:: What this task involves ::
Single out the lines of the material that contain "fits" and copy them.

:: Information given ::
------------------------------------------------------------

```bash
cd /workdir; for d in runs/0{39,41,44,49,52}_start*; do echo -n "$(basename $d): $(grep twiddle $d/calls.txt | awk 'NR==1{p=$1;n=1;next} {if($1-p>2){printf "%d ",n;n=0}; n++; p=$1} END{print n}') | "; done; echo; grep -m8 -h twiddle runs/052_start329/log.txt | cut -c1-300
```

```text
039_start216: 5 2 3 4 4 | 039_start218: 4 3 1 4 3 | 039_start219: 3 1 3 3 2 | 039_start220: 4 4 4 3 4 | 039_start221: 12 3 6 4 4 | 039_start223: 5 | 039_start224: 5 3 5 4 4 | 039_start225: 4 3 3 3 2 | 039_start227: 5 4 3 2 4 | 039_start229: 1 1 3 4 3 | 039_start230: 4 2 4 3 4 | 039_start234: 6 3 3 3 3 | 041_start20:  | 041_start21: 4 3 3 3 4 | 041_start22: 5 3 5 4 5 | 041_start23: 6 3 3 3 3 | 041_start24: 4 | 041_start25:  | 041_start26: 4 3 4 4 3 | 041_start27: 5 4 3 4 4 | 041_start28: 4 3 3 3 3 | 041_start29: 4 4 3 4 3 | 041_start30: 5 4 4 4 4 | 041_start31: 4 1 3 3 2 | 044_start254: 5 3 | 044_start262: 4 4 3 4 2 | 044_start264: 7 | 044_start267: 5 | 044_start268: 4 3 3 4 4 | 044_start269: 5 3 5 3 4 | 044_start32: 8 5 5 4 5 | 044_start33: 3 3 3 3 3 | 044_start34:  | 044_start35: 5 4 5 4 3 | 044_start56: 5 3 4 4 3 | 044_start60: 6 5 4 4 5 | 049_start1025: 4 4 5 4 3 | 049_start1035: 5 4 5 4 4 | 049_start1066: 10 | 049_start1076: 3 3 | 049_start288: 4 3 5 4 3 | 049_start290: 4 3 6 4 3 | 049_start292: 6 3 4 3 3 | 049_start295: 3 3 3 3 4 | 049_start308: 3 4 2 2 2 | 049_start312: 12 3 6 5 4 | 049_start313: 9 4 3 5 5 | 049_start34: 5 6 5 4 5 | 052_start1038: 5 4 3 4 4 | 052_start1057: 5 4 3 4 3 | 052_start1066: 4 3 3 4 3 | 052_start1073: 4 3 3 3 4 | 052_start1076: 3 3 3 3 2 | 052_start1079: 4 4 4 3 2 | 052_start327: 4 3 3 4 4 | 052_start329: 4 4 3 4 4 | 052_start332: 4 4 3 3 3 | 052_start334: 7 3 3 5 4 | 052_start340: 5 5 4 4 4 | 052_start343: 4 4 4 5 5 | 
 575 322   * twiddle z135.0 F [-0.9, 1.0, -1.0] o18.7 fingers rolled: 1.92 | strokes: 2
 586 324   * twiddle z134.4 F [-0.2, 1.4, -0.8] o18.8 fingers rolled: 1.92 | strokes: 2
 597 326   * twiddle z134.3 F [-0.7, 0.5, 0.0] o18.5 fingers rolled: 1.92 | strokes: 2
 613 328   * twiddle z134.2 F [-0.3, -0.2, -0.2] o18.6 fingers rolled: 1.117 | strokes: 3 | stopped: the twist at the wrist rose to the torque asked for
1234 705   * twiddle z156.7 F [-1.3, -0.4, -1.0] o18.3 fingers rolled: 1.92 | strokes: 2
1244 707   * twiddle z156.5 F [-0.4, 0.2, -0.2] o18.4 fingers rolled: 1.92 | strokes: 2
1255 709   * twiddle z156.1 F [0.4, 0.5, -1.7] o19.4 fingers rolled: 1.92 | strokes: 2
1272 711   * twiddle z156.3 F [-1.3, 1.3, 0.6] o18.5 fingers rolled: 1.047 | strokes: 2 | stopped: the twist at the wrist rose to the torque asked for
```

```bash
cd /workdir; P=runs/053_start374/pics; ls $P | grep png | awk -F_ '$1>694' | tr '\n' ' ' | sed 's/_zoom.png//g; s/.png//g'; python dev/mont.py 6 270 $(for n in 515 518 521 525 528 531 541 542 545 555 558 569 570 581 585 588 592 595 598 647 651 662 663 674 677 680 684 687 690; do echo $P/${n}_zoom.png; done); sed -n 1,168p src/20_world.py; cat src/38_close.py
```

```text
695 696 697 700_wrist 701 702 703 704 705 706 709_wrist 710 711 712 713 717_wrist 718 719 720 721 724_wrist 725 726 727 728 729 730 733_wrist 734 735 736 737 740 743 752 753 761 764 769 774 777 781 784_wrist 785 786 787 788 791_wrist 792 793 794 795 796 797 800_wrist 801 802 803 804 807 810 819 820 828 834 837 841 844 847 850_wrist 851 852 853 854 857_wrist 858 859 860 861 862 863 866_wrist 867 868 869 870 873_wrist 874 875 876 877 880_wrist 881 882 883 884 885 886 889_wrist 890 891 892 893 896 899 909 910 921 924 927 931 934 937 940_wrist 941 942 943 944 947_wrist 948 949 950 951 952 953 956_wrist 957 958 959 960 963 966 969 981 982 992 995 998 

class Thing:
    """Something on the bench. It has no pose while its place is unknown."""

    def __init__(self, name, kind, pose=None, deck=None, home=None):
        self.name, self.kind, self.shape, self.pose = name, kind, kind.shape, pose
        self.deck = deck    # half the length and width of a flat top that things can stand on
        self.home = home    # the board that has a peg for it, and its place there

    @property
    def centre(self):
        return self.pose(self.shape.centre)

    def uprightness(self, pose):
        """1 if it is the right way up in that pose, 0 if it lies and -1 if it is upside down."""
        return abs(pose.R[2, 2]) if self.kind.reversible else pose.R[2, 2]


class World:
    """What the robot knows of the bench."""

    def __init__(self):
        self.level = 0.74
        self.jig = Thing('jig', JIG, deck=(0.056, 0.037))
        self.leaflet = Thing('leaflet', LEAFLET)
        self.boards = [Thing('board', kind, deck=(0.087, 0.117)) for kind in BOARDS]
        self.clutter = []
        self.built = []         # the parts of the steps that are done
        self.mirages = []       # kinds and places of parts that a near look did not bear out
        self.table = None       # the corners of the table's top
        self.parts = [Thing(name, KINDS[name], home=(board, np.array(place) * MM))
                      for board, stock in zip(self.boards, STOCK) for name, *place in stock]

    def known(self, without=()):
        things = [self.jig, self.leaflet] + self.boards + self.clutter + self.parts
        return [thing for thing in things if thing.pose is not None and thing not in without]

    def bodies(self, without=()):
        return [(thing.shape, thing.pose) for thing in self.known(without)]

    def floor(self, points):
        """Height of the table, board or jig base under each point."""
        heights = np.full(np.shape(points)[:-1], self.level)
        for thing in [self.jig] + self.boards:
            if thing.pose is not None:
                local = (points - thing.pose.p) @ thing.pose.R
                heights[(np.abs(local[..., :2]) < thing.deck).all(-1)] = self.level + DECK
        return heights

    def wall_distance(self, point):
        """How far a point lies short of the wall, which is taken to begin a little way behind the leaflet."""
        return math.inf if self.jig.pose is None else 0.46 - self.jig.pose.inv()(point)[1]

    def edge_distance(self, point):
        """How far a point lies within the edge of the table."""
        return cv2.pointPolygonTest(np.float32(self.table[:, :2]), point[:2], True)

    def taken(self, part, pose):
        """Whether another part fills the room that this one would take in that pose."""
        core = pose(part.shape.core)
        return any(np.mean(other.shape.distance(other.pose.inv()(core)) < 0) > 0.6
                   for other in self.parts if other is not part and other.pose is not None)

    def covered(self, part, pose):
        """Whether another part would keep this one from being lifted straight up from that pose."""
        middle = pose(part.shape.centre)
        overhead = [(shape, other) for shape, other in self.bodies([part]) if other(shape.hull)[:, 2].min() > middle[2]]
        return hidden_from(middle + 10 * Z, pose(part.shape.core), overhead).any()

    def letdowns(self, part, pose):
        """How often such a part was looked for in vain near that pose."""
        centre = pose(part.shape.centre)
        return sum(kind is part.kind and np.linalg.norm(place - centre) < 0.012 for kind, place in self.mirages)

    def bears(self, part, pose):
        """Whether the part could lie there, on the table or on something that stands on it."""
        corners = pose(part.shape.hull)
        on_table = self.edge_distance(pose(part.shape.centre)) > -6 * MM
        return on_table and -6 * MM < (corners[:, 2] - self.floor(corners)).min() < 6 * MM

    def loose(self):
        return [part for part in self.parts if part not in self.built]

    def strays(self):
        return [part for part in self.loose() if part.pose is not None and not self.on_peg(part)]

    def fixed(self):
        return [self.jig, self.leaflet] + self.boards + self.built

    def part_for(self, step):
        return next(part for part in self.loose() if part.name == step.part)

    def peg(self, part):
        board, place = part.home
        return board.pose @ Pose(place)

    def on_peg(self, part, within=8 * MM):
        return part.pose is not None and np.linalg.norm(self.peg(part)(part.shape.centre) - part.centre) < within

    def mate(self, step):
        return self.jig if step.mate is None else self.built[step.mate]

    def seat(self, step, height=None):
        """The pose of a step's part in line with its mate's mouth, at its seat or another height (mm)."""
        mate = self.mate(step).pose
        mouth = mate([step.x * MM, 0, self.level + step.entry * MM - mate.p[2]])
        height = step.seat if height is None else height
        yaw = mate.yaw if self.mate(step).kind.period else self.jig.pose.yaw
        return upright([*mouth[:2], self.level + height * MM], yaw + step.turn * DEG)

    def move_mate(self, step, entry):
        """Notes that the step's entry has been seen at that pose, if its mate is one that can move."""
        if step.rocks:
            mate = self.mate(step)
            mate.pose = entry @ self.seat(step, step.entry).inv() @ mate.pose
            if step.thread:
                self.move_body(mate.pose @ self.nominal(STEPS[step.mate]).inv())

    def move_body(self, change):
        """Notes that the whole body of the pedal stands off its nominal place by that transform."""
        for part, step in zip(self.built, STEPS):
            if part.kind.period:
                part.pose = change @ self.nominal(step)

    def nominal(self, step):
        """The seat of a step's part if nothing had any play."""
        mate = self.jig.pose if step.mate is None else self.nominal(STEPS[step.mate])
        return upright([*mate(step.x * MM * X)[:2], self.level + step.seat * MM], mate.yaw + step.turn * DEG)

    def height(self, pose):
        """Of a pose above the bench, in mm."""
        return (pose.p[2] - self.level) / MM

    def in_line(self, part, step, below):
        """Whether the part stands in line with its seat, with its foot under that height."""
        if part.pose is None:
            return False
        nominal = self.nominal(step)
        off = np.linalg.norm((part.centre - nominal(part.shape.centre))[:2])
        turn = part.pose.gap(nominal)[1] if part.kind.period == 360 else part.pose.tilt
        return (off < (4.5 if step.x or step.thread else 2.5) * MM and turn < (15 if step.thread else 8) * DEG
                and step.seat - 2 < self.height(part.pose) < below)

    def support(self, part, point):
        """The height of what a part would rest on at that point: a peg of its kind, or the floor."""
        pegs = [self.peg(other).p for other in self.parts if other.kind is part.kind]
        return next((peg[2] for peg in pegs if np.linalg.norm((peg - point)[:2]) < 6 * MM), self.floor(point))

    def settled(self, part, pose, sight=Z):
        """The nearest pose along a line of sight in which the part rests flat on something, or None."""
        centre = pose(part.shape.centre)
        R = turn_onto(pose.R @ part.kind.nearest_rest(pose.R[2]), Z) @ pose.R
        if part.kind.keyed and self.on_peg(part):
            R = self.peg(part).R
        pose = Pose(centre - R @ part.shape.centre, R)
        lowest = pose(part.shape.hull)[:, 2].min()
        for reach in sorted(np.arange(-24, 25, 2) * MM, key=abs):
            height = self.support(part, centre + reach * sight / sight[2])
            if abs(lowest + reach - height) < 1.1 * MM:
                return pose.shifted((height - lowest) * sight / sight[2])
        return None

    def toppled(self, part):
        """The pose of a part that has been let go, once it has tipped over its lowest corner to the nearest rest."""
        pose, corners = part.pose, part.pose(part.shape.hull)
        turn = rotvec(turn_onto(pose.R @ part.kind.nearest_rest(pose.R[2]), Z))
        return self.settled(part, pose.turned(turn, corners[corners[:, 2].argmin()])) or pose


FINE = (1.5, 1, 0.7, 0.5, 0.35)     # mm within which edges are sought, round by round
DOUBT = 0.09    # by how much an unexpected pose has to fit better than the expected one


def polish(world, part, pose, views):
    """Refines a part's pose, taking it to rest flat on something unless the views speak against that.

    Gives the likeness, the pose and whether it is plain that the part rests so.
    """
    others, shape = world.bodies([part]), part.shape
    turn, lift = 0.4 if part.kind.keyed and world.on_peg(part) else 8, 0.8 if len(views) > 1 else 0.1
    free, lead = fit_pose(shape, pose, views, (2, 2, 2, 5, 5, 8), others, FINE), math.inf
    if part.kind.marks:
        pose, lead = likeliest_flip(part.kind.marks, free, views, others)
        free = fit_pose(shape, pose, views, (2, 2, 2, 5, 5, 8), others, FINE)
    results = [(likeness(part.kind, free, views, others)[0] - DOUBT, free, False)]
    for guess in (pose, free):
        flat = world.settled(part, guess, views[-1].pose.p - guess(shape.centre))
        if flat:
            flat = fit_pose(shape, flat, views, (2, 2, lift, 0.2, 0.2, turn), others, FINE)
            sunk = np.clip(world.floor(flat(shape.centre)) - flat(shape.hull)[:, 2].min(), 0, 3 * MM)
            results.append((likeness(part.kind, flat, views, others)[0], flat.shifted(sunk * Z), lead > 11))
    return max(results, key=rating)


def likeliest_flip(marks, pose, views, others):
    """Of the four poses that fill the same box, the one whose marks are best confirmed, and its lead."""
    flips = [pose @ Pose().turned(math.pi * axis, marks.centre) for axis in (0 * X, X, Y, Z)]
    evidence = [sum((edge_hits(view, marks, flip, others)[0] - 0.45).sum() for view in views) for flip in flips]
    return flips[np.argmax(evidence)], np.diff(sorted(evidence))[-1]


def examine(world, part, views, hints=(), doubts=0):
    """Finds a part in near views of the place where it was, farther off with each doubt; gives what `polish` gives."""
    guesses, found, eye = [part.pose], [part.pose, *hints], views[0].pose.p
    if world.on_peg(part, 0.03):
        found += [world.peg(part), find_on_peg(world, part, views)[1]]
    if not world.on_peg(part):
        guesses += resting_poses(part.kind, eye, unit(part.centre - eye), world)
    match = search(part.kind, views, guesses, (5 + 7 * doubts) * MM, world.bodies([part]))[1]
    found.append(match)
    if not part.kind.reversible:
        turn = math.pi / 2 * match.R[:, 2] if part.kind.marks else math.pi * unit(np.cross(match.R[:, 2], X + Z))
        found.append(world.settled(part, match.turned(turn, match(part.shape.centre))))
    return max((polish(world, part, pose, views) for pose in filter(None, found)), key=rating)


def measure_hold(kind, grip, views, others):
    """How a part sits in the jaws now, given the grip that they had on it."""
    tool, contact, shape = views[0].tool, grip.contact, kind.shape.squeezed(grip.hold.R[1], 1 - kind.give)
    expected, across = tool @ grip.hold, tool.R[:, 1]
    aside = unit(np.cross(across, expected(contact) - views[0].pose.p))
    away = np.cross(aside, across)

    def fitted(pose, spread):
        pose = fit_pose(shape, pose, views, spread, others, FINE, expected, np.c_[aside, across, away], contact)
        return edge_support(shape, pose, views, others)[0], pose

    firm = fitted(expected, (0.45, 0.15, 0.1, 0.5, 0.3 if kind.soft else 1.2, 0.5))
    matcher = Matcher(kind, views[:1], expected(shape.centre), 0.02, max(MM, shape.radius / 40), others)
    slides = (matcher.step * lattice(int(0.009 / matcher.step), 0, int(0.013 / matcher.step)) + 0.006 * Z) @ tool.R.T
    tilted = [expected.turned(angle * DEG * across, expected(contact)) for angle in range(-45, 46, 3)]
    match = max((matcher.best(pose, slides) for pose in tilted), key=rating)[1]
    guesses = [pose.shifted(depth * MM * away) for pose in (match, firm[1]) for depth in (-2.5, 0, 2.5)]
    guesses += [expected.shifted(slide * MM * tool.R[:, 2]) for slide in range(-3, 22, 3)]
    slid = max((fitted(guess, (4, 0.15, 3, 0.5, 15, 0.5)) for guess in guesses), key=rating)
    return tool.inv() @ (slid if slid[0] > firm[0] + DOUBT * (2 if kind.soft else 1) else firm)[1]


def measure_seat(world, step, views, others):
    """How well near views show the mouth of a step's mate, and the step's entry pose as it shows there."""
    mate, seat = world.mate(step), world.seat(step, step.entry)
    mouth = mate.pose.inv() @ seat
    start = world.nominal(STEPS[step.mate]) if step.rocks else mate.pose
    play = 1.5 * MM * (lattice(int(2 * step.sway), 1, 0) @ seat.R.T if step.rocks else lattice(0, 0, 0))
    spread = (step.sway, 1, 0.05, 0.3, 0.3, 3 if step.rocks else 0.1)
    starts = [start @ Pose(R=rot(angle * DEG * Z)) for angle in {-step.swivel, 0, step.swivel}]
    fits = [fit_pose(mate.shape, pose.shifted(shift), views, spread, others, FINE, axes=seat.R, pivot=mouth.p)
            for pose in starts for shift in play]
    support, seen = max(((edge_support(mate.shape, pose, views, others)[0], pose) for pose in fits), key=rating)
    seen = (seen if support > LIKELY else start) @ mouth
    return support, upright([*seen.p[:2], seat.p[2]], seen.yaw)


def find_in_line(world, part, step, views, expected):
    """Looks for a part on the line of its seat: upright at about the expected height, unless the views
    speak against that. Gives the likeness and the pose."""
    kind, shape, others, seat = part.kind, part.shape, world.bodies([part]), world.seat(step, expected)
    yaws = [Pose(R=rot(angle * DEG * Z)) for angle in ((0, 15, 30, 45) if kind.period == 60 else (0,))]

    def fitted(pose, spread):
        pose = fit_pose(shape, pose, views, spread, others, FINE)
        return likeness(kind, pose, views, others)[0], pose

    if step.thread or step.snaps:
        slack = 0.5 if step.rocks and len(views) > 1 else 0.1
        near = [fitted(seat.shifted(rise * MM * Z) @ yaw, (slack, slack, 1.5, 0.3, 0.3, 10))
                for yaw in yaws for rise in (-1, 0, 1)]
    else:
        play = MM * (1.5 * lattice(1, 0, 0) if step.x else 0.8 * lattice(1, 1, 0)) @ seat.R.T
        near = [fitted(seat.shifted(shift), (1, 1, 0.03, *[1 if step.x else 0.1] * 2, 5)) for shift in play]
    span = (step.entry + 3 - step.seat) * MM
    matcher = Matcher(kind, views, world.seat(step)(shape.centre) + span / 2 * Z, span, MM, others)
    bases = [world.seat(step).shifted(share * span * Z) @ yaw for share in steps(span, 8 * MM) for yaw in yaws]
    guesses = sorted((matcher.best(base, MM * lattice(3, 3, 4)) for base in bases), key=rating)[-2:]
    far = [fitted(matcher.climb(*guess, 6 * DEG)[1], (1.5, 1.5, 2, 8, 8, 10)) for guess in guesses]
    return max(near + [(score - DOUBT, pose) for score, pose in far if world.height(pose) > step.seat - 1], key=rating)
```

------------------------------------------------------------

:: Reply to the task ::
    fits = [fit_pose(mate.shape, pose.shifted(shift), views, spread, others, FINE, axes=seat.R, pivot=mouth.p)
    support, seen = max(((edge_support(mate.shape, pose, views, others)[0], pose) for pose in fits), key=rating)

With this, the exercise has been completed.